After an evaluation, GNOME has moved from Bugzilla to GitLab. Learn more about GitLab.
No new issues can be reported in GNOME Bugzilla anymore.
To report an issue in a GNOME project, go to GNOME GitLab.
Do not go to GNOME Gitlab for: Bluefish, Doxygen, GnuCash, GStreamer, java-gnome, LDTP, NetworkManager, Tomboy.
Bug 750694 - alsasink: Brief gap after unpause if audio clock is not the pipeline clock
alsasink: Brief gap after unpause if audio clock is not the pipeline clock
Status: RESOLVED OBSOLETE
Product: GStreamer
Classification: Platform
Component: gst-plugins-base
git master
Other Linux
: Normal normal
: git master
Assigned To: GStreamer Maintainers
GStreamer Maintainers
Depends on:
Blocks:
 
 
Reported: 2015-06-10 11:07 UTC by Carlos Rafael Giani
Modified: 2018-11-03 11:38 UTC
See Also:
GNOME target: ---
GNOME version: ---


Attachments
gst-play patch , do not commit! Just for testing purposes (505 bytes, patch)
2015-06-10 11:07 UTC, Carlos Rafael Giani
none Details | Review

Description Carlos Rafael Giani 2015-06-10 11:07:21 UTC
Created attachment 304947 [details] [review]
gst-play patch , do not commit! Just for testing purposes

If playback is paused, later unpaused, and the audio clock is not the pipeline clock, then after unpause, a short audio sequence can be heard, then a brief gap, then audio continues. This is 100% reproducible, even with gst-play, if the attached gst-play-alsasink-test.patch is used. Patch gstreamer core with this, rebuild, and then play an audio file and pause&unpause a few times.

The problem can be fixed/cirumvented by using snd_pcm_drain() instead of snd_pcm_drop() in the gst_alsasink_reset() definition. (snd_pcm_nonblock() has to be used before and after calling snd_pcm_drain(), since draining in nonblock mode won't work properly.)

There are two open questions. First, it is unclear if draining instead of dropping is a viable option. Draining will introduce a small delay (since it blocks until draining is complete).

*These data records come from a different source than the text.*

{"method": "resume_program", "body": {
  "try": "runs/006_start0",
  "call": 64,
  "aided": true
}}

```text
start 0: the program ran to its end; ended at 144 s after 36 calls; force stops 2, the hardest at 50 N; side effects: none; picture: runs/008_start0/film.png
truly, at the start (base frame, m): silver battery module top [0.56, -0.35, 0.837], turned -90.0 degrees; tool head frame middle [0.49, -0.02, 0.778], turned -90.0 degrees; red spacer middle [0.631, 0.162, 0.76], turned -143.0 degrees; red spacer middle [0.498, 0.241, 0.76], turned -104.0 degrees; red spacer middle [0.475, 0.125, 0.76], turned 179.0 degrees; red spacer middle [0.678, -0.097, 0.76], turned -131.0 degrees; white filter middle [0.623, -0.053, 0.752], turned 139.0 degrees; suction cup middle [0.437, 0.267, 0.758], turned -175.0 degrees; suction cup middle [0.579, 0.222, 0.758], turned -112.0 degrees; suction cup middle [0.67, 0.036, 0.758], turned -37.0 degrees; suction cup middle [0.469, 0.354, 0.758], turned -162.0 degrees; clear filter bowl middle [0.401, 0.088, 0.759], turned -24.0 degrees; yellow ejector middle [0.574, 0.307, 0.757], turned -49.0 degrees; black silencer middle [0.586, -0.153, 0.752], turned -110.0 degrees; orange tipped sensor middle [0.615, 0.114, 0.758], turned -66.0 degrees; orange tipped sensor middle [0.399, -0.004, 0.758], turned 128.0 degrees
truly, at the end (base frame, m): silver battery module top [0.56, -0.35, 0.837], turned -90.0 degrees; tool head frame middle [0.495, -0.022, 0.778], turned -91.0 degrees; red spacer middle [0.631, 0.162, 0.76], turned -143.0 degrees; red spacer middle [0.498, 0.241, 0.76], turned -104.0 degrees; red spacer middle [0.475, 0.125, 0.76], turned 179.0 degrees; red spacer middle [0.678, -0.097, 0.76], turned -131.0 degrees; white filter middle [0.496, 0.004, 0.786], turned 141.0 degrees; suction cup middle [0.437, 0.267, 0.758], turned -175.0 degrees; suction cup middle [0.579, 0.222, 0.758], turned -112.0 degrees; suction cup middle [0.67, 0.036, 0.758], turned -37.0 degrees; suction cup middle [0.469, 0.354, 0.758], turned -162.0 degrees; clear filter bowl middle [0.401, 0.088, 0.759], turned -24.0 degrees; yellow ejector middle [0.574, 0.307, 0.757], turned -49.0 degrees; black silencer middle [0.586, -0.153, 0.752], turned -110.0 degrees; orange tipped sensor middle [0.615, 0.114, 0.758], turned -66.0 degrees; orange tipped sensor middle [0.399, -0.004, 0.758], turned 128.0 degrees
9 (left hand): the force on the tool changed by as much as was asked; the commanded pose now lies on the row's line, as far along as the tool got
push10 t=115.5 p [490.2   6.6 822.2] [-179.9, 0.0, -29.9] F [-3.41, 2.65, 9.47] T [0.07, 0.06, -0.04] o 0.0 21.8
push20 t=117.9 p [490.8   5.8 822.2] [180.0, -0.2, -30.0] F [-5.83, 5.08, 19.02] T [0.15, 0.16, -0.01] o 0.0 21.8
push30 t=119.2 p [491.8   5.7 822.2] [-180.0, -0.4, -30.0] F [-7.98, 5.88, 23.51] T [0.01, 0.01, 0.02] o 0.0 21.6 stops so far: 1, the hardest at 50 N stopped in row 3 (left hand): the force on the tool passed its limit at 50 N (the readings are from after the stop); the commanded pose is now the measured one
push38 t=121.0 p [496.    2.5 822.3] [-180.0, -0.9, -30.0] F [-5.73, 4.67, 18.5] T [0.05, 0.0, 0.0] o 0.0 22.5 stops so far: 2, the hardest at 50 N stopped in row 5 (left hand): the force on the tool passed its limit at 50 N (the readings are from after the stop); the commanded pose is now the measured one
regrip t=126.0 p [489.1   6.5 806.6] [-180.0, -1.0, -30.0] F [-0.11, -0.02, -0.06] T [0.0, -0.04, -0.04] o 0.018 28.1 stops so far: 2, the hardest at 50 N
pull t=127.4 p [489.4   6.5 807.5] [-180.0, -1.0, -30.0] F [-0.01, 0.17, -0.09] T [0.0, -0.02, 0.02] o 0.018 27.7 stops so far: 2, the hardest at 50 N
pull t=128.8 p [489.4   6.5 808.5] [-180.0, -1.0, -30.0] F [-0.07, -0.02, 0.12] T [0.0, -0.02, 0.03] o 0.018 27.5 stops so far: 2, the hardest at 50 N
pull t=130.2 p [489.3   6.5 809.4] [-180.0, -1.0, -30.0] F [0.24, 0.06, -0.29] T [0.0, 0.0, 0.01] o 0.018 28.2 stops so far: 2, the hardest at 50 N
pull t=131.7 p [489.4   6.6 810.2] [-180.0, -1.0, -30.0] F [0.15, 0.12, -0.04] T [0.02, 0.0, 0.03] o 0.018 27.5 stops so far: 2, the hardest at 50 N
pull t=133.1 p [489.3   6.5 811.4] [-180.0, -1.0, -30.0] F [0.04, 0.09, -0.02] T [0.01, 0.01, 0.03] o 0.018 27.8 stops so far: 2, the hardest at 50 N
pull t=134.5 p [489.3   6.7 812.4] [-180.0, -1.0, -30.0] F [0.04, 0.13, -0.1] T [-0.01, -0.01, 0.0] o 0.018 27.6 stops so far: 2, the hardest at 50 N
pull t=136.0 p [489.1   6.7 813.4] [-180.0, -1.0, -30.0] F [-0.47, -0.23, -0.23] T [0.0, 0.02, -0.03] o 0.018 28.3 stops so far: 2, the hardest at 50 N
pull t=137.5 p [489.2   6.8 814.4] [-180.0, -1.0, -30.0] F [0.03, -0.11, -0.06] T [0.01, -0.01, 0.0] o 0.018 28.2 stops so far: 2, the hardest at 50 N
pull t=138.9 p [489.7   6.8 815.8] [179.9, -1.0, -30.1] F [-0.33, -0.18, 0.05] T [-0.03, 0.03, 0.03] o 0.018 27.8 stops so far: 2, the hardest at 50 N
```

Second, it is not fully known *why* this error occurs, and why draining helps. I can only speculate:

Draining essentially instructs ALSA to block until the playback pointer catches up with the write pointer. Drop just stops playback immediately. Therefore, if drop is called, all pending writes are discarded, but the *current* one is finished (in case a write is happening concurrently in the background). The write pointer inside ALSA is moved forward, but the playback pointer isn't, since drop stopped playback. Then, after unpause, the sink resynchronizes itself, which leads to nullsamples being inserted prior to the actual audio data. These nullsamples are what cause the gap. The problem then boils down to the fact that ALSA's internal write pointer is moved forward, but the playback pointer isn't: the playback pointer is still in front of the old samples that were written *before* the pause. In other words, after unpause, ALSA plays a few "old" samples that were written earlier.

I see no way to tell ALSA to drop and *not* move forward the write pointer. So, draining really seems to be the only simple choice. Another, nontrivial option would be mmap, since it might be possible then to do a manual memset() after dropping, which would clear out any of these "old" samples.

Ideas? Thoughts?
Comment 1 Nicolas Dufresne (ndufresne) 2018-06-06 20:26:25 UTC
Wow, I've been chasing this for a while and didn't know there was such an easy way to reproduce. By way, no need to patch gst-play-1.0:

gst-plugins-base]$ gst-play-1.0 --audiosink="alsasink provide-clock=0" audio-file

And this seems from a distance similar to https://bugzilla.gnome.org/show_bug.cgi?id=774945 where some sink would drop data when doing pause/unpause.
Comment 2 Nicolas Dufresne (ndufresne) 2018-06-06 20:46:49 UTC
If I understand well, we call reset to unblock snd_pcm_write(). But this will also discard the data being written (or buffered). From a ringbuffer/clock perspective, it is like if this data was played, so the clock jumps forward, resulting in a gap which get filled with silence.

I think the implementation of reset() is correct, but it's usage in pause is wrong. It should call GstBaseSink::unlock/unlock_stop() instead, and alsasink should implement this. But for that, we'd need to move away from snd_pcm_wait() and retrieve a poll descriptor. A bit like what was done for ALSA midi src recently.
Comment 3 GStreamer system administrator 2018-11-03 11:38:01 UTC
-- GitLab Migration Automatic Message --

This bug has been migrated to freedesktop.org's GitLab instance and has been closed from further activity.